News & Opinion

News publishers get tough on ad-blockers

News publishers get tough on ad-blockers

In late May, Australian publisher News Corp said it would soon block ad-block users. While it’s only a trial, these things have a funny way of becoming policy, as has happened at another small publisher you might have heard of, Forbes.

“Block our ads,” publishers are starting to firmly but politely say, “and we’ll block you right back.”

The 2,000-member Newspaper Association of America is less fussed about manners and recently filed a federal complaint against the ad-blocking industry. “Mess with our ads,” they’re saying, “and we’ll see you in court.”

Why the tough stance?

In a word, money. Newspapers rely on advertising revenue. Without it, they can’t devote the resources needed to hunt out today’s news stories and provide readers with a reliable, independent source of information about what’s happening around them.

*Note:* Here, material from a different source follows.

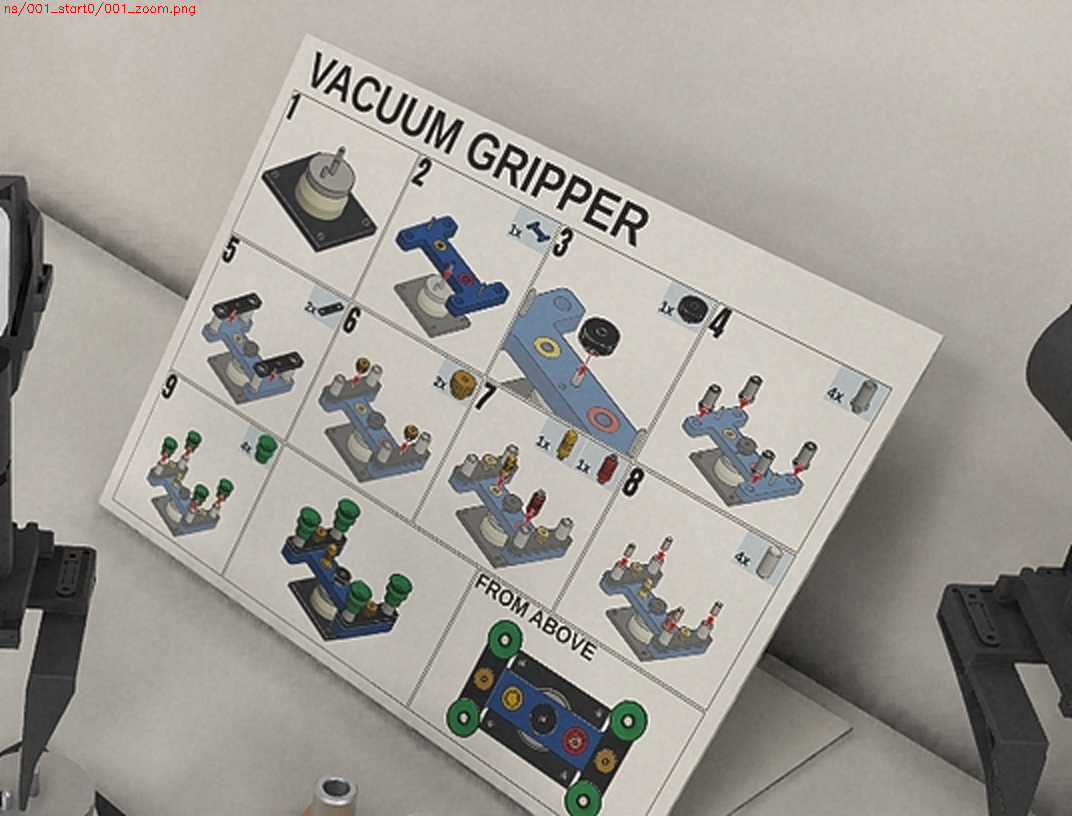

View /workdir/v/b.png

News outlets have little to lose. People who block ads provide no commercial value anyway. As one UK publisher said, “they are coming into my house, they are opening my fridge, they're taking my food…”

But is there an actual upside? Richard Thompson, head of KPEX – set up last November to give advertisers a simple way to buy digital advertising from Fairfax, MediaWorks, NZME and Television New Zealand – thinks there probably is.

“It's certainly worth testing,” he says. “If you can explain to users that no adblockers means you can continue to provide quality content, then it’s a fair value exchange. Then, of course, it's important to ensure the ads you serve are relevant, add value, and are not disruptive.”

Advertising in return for free content is hardly radical. Spotify does it and its subscriber base is exploding (founded just six years ago, it is currently valued at over $10 billion). Even paid media “require” viewers to watch ads – think cinema, pay TV, magazines and, yes, printed newspapers.

We’ll watch this development with interest. It’s not just the interests of news publishers that are at stake; so too are the interests of anyone who values a robust, independent news industry. In our view, that should be everyone.